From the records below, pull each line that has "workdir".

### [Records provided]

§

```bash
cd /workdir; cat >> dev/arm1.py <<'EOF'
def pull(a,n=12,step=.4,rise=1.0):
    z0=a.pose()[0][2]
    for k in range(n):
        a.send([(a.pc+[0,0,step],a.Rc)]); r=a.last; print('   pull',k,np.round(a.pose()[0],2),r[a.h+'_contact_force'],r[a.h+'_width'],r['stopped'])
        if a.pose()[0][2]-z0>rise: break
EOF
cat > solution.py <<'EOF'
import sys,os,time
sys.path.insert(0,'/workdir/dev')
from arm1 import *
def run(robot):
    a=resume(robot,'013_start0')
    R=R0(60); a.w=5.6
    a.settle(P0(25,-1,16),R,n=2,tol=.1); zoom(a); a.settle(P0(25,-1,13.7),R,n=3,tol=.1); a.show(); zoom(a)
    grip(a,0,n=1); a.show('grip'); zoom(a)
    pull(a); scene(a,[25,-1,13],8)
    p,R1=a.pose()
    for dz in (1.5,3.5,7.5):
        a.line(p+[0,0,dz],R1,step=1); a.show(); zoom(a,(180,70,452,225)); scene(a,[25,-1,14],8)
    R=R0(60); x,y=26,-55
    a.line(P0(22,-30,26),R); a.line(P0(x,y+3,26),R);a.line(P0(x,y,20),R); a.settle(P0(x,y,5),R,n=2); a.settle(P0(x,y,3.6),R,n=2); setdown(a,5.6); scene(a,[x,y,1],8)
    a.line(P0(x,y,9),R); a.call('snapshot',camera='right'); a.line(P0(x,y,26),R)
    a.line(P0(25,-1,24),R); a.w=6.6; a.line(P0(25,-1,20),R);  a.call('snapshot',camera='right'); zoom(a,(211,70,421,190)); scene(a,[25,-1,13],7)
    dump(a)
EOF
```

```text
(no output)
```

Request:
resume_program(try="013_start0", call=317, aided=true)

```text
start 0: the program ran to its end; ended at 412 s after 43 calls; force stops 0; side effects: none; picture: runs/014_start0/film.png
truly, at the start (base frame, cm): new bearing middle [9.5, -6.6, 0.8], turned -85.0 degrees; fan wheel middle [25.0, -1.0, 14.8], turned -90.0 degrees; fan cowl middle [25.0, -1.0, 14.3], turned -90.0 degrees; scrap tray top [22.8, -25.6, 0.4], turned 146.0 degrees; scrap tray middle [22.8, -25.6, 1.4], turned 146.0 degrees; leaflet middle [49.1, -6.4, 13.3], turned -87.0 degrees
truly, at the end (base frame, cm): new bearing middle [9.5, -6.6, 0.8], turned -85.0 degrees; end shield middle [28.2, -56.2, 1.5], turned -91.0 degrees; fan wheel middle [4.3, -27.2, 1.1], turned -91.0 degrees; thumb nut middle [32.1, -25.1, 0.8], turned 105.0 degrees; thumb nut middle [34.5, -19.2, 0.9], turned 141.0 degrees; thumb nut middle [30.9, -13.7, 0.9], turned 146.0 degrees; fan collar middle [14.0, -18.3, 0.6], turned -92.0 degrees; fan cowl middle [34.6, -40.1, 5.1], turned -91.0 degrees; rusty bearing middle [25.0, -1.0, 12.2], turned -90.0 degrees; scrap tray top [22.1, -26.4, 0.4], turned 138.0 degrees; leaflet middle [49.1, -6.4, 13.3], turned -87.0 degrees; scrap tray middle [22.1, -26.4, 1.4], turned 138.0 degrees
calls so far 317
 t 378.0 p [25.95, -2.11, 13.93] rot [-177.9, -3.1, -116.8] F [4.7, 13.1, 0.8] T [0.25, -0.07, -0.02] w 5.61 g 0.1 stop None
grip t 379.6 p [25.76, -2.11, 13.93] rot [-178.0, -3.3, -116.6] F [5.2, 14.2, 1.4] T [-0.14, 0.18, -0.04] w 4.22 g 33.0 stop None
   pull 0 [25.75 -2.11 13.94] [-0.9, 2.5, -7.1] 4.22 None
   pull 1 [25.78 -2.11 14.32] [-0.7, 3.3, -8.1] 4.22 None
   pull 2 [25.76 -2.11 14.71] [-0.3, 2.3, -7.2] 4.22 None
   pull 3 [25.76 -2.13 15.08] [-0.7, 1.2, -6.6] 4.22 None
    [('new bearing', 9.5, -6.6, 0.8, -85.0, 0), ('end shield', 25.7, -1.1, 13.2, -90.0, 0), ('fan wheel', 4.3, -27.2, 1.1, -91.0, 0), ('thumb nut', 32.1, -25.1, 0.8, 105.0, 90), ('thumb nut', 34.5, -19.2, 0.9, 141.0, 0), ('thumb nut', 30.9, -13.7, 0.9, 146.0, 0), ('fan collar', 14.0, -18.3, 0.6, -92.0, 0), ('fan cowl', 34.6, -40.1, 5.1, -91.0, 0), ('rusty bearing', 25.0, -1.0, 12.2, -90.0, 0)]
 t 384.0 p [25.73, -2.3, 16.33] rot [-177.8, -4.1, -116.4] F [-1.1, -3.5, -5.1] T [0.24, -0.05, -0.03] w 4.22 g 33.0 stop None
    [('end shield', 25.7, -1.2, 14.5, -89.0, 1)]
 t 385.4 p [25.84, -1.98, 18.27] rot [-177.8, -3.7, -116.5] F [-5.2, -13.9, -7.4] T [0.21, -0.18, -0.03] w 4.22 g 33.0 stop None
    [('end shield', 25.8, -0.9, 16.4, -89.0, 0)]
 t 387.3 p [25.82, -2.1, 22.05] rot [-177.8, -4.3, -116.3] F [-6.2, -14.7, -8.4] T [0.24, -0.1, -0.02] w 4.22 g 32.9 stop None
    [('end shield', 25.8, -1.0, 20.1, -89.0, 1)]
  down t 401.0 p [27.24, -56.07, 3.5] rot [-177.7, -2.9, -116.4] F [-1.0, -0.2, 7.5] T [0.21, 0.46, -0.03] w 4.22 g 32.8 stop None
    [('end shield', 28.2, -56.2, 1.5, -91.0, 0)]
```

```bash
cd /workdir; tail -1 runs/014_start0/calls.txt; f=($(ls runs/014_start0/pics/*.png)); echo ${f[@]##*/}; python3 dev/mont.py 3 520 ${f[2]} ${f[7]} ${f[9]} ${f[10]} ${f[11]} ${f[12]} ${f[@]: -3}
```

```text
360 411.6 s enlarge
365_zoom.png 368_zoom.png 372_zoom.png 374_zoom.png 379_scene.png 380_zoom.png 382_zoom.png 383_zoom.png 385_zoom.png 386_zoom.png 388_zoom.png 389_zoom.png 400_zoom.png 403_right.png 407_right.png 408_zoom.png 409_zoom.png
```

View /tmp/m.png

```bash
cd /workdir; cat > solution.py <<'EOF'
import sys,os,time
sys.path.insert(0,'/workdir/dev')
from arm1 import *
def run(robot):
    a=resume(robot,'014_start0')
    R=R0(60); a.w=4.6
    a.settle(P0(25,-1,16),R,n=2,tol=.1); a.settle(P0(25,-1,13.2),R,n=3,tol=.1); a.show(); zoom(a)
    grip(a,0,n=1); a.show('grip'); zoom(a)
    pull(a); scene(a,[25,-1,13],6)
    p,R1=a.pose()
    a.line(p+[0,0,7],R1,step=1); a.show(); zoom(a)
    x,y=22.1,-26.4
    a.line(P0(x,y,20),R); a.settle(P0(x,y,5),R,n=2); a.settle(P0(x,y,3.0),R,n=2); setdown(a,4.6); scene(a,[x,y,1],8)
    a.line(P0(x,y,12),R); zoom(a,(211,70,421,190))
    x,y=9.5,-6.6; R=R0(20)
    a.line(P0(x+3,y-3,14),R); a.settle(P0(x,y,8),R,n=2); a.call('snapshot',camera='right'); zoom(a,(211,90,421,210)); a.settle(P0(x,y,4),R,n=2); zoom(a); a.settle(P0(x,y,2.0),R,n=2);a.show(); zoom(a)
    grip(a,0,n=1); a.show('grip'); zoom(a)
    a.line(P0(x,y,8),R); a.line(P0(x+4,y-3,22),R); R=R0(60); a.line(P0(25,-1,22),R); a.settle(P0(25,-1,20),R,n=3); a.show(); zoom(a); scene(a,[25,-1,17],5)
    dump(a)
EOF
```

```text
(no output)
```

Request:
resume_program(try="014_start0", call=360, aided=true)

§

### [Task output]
cd /workdir; cat >> dev/arm1.py <<'EOF'
sys.path.insert(0,'/workdir/dev')
cd /workdir; tail -1 runs/014_start0/calls.txt; f=($(ls runs/014_start0/pics/*.png)); echo ${f[@]##*/}; python3 dev/mont.py 3 520 ${f[2]} ${f[7]} ${f[9]} ${f[10]} ${f[11]} ${f[12]} ${f[@]: -3}
cd /workdir; cat > solution.py <<'EOF'
sys.path.insert(0,'/workdir/dev')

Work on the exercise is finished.